I recently attended a training provided by John De Goes about Generalized Algebraic Data Types (GADTs) and wanted to make a quick recap of what those are.

An Algebraic Data Type (ADT) is a sum type built from a collection of sum/product types:

sealed trait Foo
object Foo {
  case class Bar() extends Foo
}

In order to make this ADT polymorphic, we have to introduce type parameters in some of the terms of the ADT:

sealed trait Foo[A]
object Foo {
  case class Bar[A](value: A) extends Foo[A]
}

GADTs are built on top of polymorphic ADTs and can be created either by specializing at least one of the terms:

sealed trait Foo[A]
object Foo {
  case class Bar[A](value: A)   extends Foo[A]
  case class BarInt(value: Int) extends Foo[Int]
}

or by introducing a type parameter not present in the main sum type, that is an existential type:

sealed trait Foo[A]
object Foo {
  case class Bar[A](value: A)                       extends Foo[A]
  case class BarInt(value: Int)                     extends Foo[Int]
  case class BarMap[A, B](value: Foo[B], f: B => A) extends Foo[A]
}

The particularity of BarMap[A, B] is that the moment we upcast a value of that type, we lose information about B:

val foo: Foo[Int]    = BarInt(42)
// `B` is not present in `mapFoo`'s definition
val mapFoo: Foo[Int] = BarMap(foo, (_: Int) + 1)

mapFoo match {
  //...
  // we cannot know what f precisely is
  case BarMap(v, f) => ???
}

However, we can use a type case statement and give a name to B to work around this:

mapFoo match {
  //...
  case map: BarMap[A, b] => ???
}

We now know map is of type BarMap[Int, b] with value: Foo[b] and f: b => A):

val foo   : Foo[Int] = BarInt(42)
val mapFoo: Foo[Int] = BarMap(foo, (_: Int) + 1)

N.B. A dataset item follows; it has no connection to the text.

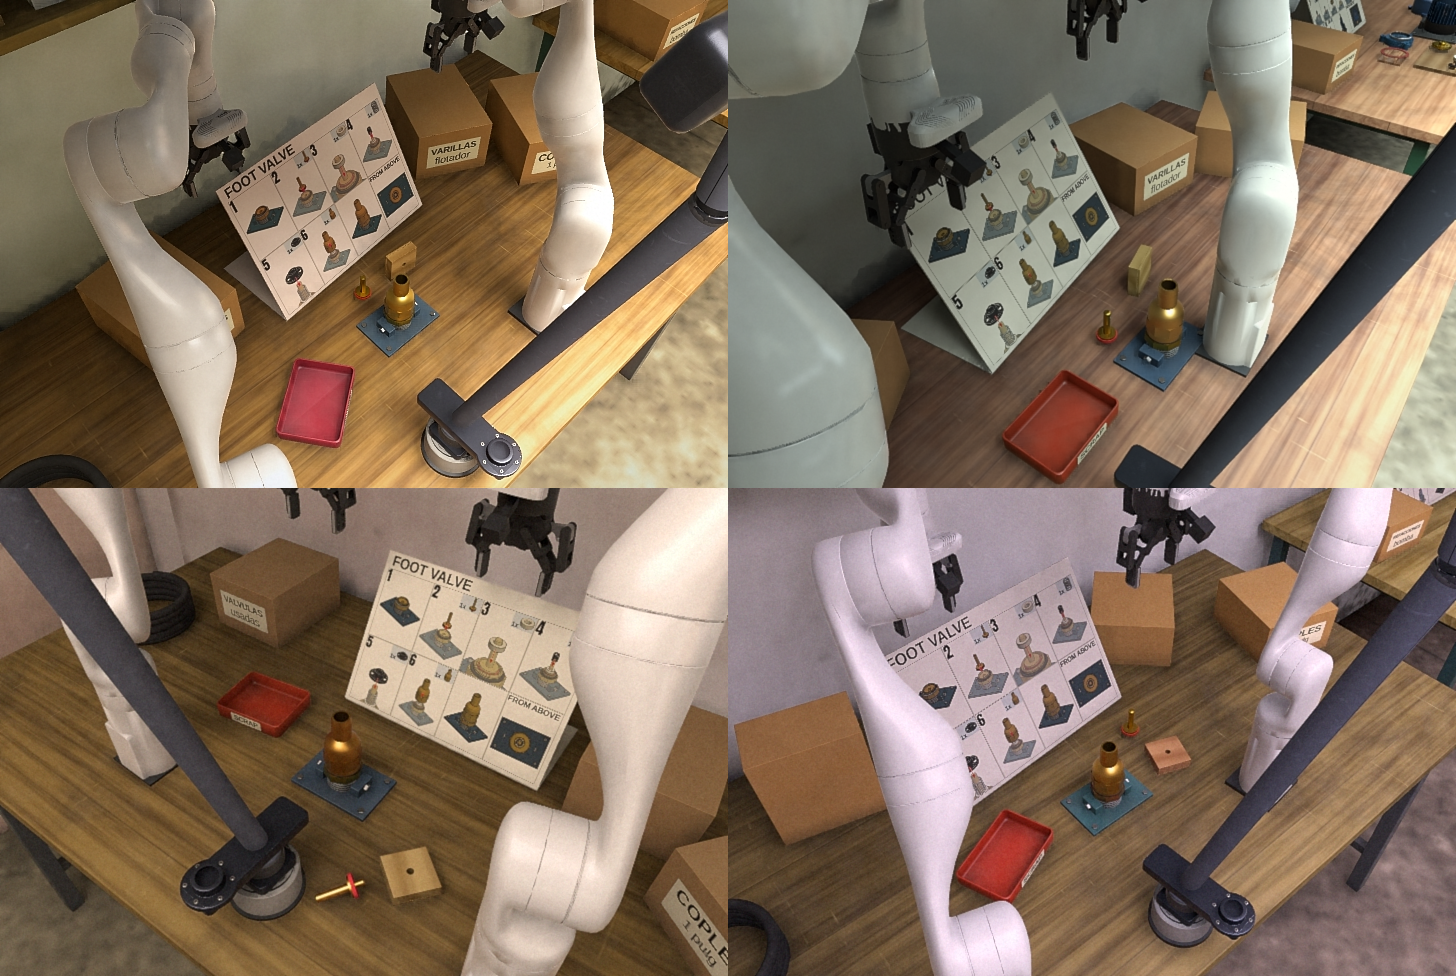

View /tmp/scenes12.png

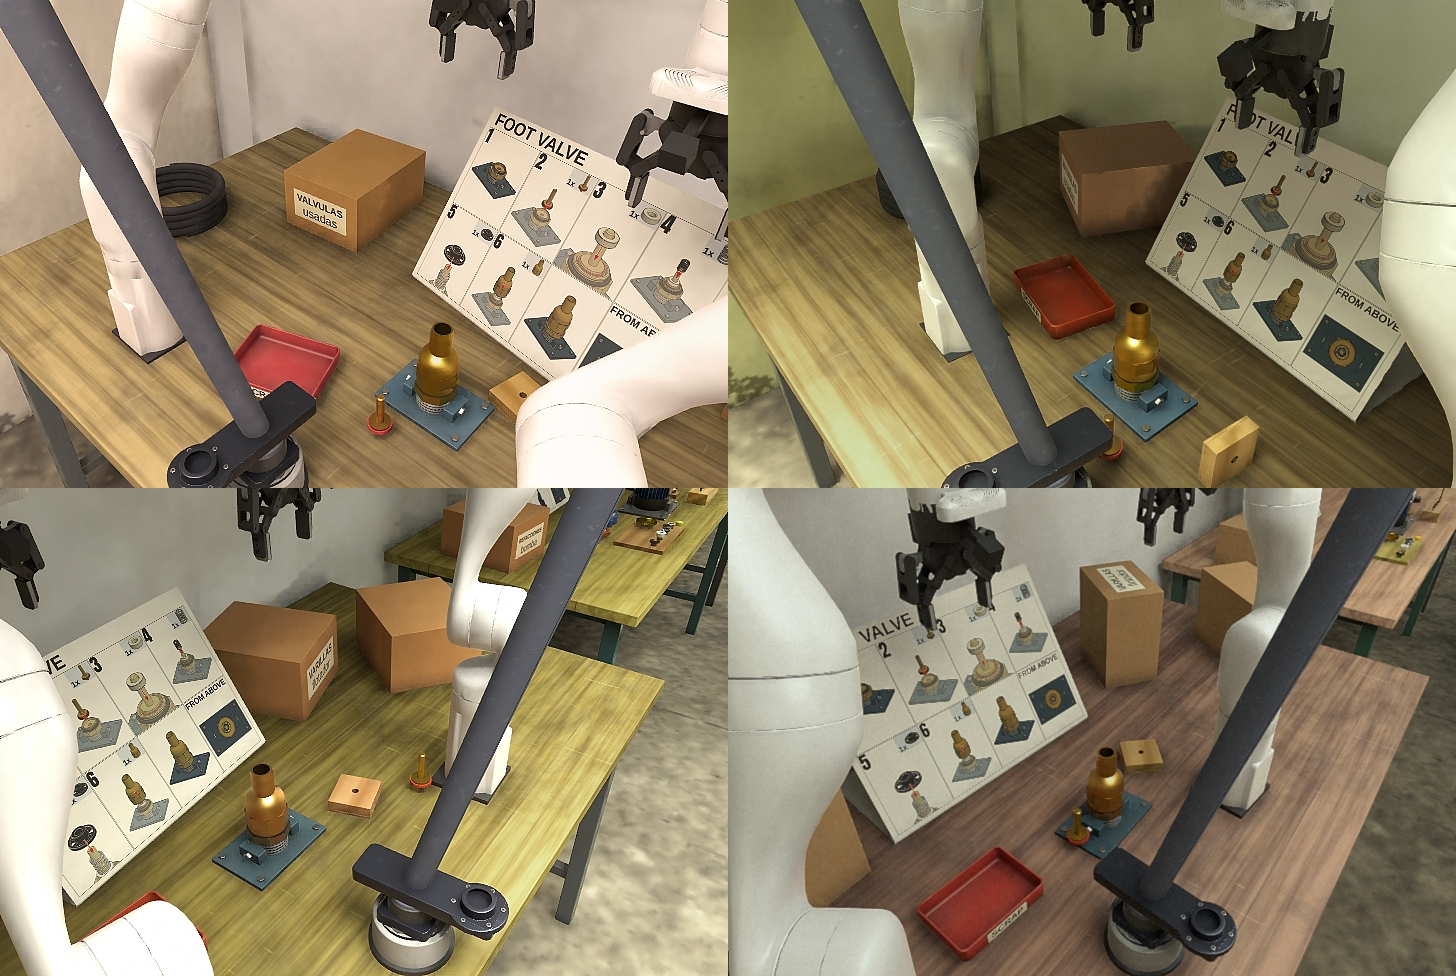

def run[A](f: Foo[A]): A = f match {
    case Bar(value)        => value   // `a` is of type `A`
    case BarInt(i)         => i       // `i` is an `Int`
    case map: BarMap[A, b] => 
        val f: b => A = map.f
        val v: Foo[b] = map.value
        f(run(v)) // returns an `A`
  }

val fooInt: Foo[Int] = BarInt(42)
val result: Int = run(fooInt)

So GADTs allow us to carry information about the type used in the definition of an expression, and therefore introduce a weak form on pattern matching on types.